Inbound tourism spending in Saudi Arabia has reached an unprecedented SR153.61 billion ($40.95 billion) in 2024, representing a 13.82 percent increase compared to the previous year, according to the Saudi Central Bank. This surge has also elevated the Kingdom’s travel balance surplus to SR49.78 billion, marking a 7.81 percent rise from 2023. Furthermore, outbound spending by Saudi residents increased by 16.94 percent, amounting to SR103.84 billion.

In January, the Saudi Press Agency reported that the Kingdom welcomed 30 million international visitors in 2024, reflecting a 9.5 percent increase from the prior year. This growing influx of travelers is significant as it plays a critical role in transforming Saudi Arabia’s economy and enhancing its global image. The latest Ministry of Tourism report indicates that non-religious tourism now constitutes the majority of international travel, highlighting a broader appeal and extended stays as visitors delve into the nation’s cultural, entertainment, and business offerings.
The economic impact of tourism in Saudi Arabia has been substantial, with direct and indirect contributions across various sectors, including transport and hospitality, bringing the total economic impact to SR498 billion in 2024. This figure represents 12.45 percent of the Kingdom’s gross domestic product, an increase from 11.5 percent the previous year, as reported by the World Travel and Tourism Council. This growth aligns with Vision 2030, which aims to position tourism and international investment at the center of Saudi Arabia’s future.
As part of the Vision 2030 initiative, Saudi Arabia is undergoing significant changes to become a more attractive destination for global investors and travelers. Notable reforms include allowing 100 percent foreign ownership in key sectors, simplifying investment laws, and establishing special economic zones. The Saudi government is actively promoting a diverse range of tourism offerings, with billions of dollars being invested to create high-end, culturally rich, and environmentally sustainable destinations.
Key projects include the Red Sea Project, a luxury resort archipelago; NEOM’s Trojena, which will be the Gulf’s first outdoor ski destination; and Diriyah, a historical site near Riyadh that is expected to attract 27 million visitors annually by 2030. Cultural sites like AlUla, which has a history of 200,000 years, and Jeddah’s Al-Balad Historic District, currently undergoing restoration, are also gaining international attention.

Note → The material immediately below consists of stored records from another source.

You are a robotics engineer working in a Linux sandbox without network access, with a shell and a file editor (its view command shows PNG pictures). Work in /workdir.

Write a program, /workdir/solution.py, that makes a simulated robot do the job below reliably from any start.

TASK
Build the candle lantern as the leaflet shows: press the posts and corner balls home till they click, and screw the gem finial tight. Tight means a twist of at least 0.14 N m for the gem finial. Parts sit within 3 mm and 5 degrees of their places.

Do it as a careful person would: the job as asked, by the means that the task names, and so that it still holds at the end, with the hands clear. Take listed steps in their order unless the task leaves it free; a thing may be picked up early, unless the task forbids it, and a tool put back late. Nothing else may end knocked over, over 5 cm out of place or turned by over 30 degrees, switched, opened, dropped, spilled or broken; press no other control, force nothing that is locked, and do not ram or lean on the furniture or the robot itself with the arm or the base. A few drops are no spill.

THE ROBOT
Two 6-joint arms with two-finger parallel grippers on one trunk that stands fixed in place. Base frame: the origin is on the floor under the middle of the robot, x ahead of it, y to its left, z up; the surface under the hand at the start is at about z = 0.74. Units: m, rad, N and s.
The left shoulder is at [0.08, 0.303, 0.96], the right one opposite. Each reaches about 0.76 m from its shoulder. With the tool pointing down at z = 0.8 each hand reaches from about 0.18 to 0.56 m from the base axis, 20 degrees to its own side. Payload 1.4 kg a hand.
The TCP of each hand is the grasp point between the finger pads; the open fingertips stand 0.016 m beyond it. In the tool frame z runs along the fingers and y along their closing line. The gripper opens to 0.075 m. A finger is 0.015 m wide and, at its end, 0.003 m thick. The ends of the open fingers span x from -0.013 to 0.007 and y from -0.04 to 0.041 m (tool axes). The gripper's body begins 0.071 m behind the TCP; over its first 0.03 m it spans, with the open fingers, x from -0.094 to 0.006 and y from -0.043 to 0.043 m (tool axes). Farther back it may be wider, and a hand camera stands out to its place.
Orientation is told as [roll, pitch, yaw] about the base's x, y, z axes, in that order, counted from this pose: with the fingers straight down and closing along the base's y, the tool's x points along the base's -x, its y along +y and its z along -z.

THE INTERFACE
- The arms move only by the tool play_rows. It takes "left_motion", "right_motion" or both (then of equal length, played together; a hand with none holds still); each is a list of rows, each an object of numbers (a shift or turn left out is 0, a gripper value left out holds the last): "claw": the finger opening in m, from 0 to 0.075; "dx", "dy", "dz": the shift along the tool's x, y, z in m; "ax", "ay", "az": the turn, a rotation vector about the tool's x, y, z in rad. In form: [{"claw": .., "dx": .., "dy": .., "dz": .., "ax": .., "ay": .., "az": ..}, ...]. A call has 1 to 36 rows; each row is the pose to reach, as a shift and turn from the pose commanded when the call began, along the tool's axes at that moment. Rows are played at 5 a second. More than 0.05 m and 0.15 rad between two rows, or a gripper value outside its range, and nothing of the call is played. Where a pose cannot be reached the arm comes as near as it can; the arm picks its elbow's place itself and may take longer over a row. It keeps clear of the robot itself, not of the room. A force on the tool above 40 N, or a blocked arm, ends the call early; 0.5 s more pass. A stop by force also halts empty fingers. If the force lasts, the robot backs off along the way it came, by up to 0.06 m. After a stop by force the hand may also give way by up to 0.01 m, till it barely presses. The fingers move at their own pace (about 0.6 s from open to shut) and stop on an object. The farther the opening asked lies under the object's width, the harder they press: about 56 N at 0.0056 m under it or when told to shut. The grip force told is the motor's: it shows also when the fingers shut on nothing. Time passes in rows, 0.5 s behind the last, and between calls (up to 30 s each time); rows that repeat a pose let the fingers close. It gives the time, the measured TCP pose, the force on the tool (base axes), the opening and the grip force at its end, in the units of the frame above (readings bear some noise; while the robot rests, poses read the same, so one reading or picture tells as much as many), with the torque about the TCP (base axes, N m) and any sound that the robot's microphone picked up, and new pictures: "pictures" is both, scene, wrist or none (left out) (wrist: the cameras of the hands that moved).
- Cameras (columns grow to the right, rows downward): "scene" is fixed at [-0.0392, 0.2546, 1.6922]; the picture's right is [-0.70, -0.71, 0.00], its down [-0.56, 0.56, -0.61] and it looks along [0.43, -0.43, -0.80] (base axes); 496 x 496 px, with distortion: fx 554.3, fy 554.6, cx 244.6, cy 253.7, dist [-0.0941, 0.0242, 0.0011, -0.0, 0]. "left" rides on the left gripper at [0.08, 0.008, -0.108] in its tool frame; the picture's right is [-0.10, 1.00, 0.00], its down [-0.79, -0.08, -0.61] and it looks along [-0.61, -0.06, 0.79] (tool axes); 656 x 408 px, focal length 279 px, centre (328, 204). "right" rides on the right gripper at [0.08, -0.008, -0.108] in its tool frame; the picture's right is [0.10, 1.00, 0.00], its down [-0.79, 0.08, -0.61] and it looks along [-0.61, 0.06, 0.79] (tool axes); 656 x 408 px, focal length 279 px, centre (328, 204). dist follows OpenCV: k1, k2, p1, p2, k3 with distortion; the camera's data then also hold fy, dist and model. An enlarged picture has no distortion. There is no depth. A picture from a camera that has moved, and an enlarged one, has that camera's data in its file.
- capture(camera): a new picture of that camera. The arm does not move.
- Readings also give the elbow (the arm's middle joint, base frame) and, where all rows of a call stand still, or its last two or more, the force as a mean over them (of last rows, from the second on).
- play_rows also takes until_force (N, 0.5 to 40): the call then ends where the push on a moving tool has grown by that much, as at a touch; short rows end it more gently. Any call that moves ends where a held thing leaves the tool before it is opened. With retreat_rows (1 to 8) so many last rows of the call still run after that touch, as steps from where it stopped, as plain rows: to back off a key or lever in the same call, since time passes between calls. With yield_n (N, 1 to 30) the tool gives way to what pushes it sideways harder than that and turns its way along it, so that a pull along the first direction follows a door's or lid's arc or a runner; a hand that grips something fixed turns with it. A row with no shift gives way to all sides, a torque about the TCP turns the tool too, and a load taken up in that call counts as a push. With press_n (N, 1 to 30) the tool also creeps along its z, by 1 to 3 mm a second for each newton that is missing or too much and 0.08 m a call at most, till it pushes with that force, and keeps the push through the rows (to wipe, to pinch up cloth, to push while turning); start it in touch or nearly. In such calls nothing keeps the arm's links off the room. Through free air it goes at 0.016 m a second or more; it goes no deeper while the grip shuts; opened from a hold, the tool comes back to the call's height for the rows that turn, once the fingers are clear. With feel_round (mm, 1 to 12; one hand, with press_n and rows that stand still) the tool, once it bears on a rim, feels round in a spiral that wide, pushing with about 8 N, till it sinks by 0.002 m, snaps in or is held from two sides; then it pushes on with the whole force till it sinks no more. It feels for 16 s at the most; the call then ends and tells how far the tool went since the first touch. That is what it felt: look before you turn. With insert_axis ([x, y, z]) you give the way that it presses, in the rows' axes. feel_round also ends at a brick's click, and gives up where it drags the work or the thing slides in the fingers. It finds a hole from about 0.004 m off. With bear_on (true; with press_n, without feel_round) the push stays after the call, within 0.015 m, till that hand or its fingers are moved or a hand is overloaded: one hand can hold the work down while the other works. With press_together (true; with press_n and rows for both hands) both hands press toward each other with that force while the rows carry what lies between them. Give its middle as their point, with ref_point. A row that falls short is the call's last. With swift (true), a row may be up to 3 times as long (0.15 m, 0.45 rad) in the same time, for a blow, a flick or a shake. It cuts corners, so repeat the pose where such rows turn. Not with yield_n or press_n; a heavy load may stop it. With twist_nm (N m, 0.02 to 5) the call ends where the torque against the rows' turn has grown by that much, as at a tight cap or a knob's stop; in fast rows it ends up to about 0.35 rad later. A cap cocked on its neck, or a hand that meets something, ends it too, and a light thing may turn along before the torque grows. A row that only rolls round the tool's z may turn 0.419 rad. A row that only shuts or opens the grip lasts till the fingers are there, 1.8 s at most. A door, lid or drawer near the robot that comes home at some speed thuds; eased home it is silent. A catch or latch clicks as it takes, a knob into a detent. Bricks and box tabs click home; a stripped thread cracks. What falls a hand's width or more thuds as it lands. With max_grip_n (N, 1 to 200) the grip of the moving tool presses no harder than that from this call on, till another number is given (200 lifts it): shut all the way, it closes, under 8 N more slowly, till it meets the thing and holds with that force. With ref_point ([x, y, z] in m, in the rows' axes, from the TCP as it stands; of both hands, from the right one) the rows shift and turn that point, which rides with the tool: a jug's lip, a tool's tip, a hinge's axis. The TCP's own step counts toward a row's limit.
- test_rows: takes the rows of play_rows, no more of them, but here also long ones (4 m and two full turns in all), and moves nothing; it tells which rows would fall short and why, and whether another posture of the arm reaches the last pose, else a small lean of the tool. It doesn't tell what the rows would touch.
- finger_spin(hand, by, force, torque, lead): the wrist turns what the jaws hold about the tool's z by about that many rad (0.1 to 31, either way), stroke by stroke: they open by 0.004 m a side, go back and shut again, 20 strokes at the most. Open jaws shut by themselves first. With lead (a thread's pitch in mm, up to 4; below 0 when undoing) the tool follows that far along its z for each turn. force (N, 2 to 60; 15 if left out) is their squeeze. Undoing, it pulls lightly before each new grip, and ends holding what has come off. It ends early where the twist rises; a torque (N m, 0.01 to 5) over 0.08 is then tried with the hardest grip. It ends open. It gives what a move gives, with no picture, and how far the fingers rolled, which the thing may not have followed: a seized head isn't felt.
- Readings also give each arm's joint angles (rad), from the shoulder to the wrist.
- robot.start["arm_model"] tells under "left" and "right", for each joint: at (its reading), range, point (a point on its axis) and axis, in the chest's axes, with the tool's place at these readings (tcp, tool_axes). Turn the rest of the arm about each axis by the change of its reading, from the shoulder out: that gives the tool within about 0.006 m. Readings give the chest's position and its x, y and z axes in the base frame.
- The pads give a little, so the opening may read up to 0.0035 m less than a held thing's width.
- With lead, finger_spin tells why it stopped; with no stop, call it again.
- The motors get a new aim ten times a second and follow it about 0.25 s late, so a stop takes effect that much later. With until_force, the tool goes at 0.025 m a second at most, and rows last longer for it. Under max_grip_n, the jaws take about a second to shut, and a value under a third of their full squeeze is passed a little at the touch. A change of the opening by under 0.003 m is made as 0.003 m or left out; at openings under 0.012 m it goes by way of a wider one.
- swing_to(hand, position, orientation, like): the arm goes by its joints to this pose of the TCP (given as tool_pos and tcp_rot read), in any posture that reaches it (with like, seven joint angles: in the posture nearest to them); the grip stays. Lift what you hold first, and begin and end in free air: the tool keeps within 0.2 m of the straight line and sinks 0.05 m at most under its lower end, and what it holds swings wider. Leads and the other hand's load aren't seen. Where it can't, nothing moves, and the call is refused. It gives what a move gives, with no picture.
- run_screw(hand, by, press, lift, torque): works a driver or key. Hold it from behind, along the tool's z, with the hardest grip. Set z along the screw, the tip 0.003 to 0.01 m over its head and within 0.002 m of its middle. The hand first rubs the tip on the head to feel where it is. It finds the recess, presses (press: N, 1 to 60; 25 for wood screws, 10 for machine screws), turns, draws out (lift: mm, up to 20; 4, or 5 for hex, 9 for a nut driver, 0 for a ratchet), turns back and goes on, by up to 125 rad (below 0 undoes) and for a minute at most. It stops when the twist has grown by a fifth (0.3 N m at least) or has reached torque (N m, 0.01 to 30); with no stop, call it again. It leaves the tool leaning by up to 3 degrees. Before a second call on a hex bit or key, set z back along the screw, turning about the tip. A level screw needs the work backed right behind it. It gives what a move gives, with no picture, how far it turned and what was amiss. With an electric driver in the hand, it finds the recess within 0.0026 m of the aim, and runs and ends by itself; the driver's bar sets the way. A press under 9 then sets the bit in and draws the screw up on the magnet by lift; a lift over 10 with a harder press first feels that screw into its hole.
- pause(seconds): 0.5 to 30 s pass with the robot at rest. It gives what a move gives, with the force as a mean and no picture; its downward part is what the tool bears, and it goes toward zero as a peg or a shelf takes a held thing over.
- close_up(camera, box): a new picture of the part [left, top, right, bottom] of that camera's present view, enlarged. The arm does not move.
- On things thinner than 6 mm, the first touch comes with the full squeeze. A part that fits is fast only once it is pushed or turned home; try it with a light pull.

Additionally, mega-projects such as Qiddiya, AMAALA, and Sindalah are set to deliver a range of experiences from world-class entertainment to luxury yachting. Infrastructure development has expanded rapidly, with the Kingdom now featuring over 426,000 licensed hotel rooms. The presence of international hospitality chains is projected to grow from 47 percent to 65 percent, as noted by Knight Frank, with brands like Accor, Hilton, and Marriott increasing their investments.
Saudi Arabia’s eVisa platform enhances accessibility for travelers from 66 countries, including the US, UK, Germany, Japan, Australia, and China, allowing them to apply for a one-year multiple-entry permit. This initiative enables tourists to stay for up to 90 days for leisure, Umrah, business events, or visiting friends and family, although Hajj remains under a separate seasonal visa system.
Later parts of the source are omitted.